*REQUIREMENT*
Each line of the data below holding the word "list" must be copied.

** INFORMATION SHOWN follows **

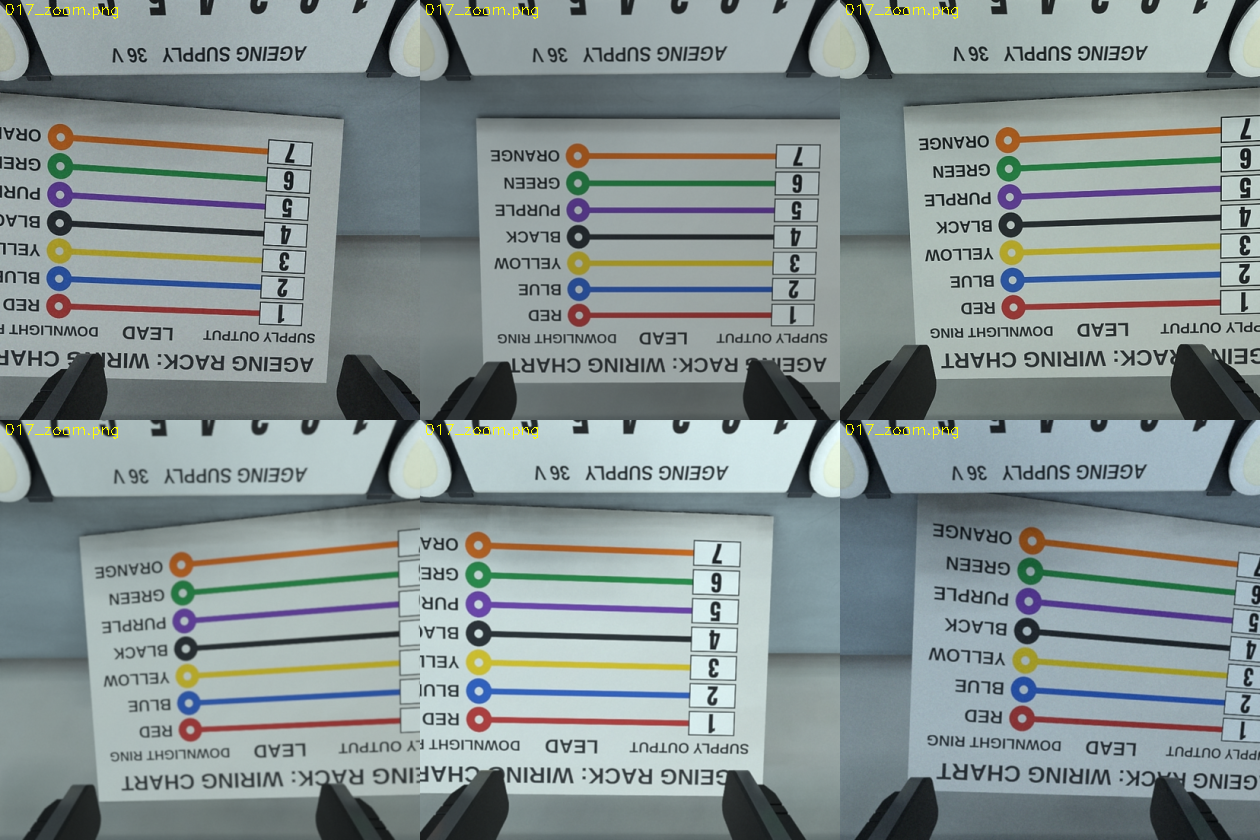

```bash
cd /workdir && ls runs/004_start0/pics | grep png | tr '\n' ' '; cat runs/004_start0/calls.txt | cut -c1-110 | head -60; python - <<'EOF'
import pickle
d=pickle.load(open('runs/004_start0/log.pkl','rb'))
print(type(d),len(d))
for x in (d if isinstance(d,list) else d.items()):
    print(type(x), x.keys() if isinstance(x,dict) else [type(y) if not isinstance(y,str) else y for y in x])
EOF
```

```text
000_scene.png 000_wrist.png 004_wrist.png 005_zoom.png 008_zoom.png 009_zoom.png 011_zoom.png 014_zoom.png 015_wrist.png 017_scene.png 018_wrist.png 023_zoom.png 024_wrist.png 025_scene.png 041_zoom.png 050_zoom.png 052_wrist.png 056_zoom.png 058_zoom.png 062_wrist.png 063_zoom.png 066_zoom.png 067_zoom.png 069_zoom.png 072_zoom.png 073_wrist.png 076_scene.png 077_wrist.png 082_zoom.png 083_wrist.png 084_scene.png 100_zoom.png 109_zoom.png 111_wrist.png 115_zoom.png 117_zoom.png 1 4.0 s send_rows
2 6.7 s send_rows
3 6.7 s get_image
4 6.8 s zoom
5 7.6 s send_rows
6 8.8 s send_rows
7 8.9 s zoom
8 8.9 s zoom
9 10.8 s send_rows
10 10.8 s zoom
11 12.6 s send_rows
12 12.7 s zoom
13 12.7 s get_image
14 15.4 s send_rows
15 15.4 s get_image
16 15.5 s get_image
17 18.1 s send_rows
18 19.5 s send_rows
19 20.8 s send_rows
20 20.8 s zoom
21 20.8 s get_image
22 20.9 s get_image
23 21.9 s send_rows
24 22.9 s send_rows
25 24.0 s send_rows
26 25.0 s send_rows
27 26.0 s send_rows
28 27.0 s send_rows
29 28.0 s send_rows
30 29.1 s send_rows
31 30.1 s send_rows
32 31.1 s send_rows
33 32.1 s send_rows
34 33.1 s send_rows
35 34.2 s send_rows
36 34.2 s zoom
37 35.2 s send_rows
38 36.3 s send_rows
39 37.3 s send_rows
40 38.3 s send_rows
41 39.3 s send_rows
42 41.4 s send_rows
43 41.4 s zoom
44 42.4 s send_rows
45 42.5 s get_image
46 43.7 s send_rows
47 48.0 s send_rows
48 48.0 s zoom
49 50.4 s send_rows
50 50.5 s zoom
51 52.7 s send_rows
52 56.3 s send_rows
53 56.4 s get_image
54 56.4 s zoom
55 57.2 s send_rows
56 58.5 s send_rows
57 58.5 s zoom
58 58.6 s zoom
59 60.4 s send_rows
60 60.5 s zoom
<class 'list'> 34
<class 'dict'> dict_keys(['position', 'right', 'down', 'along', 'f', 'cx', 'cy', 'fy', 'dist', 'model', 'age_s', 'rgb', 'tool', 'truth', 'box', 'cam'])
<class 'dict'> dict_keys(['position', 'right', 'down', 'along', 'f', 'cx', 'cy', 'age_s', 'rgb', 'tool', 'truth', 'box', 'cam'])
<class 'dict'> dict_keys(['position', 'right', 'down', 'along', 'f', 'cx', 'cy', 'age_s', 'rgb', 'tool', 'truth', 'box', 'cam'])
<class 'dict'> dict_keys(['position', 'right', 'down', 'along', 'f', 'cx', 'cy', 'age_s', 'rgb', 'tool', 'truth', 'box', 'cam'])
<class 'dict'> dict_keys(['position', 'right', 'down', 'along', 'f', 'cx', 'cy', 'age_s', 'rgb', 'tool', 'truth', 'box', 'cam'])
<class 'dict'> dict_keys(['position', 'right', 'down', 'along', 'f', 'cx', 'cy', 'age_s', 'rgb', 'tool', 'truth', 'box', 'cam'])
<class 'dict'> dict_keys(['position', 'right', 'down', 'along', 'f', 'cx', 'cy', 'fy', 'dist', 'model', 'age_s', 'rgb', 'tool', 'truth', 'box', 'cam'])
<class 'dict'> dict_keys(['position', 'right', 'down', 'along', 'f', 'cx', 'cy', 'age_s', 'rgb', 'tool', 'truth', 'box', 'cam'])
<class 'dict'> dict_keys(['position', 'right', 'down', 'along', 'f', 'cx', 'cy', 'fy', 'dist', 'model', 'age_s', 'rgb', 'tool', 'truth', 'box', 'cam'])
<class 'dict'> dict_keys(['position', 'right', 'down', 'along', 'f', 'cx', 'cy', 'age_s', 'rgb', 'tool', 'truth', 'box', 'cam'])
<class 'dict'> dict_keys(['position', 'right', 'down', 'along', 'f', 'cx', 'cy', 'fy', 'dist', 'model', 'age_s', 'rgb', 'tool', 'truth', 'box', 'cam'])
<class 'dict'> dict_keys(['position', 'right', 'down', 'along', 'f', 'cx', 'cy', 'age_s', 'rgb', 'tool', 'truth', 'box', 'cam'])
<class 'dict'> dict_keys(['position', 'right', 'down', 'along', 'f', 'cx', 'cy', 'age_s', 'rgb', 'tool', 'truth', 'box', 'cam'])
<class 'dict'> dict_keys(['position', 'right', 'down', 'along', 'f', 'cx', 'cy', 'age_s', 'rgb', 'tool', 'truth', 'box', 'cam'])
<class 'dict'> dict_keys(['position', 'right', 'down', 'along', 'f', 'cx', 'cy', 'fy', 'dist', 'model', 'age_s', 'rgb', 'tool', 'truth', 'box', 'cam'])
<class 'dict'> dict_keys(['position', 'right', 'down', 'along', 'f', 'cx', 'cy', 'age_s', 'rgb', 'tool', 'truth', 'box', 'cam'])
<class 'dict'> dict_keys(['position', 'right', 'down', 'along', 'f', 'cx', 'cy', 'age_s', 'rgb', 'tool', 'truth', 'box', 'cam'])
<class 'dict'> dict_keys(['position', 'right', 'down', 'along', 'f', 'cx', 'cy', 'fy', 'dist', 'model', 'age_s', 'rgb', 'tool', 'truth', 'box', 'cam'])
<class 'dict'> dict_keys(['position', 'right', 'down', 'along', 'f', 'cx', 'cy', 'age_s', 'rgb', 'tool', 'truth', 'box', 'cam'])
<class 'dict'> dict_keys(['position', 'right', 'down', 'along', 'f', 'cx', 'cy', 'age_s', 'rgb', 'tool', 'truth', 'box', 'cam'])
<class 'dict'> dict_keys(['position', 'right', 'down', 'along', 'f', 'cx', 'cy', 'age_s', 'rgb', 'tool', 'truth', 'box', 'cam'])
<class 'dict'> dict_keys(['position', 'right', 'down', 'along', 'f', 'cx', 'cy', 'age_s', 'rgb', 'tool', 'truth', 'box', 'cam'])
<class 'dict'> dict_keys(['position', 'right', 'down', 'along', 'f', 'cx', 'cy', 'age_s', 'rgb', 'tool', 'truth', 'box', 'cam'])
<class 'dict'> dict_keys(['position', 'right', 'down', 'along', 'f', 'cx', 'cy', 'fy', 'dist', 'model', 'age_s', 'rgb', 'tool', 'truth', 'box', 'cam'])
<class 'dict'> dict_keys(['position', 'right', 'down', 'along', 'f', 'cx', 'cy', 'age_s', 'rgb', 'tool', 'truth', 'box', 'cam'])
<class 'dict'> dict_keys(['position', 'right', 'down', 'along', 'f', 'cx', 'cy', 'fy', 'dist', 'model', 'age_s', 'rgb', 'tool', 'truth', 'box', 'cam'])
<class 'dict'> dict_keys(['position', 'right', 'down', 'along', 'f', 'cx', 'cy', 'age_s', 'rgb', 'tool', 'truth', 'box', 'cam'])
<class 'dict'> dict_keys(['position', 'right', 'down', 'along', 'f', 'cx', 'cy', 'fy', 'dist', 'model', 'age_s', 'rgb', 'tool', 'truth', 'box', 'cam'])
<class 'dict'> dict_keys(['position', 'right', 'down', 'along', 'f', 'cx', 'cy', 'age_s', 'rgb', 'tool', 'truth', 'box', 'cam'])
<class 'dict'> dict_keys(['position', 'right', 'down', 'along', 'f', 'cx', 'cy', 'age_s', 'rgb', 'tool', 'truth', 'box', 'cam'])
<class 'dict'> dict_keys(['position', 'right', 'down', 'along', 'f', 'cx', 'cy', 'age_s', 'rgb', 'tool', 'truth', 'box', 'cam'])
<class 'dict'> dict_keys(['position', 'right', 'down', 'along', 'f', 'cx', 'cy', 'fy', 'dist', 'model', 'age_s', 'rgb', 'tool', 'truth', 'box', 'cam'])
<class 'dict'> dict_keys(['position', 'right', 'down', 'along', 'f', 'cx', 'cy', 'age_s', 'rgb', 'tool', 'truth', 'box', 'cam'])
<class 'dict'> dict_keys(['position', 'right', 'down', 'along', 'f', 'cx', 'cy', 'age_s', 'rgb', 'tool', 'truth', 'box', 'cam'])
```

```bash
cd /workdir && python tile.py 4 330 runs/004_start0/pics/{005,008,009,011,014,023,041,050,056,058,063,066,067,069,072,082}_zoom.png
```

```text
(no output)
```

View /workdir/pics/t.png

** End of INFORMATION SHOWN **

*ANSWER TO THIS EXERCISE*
for x in (d if isinstance(d,list) else d.items()):
<class 'list'> 34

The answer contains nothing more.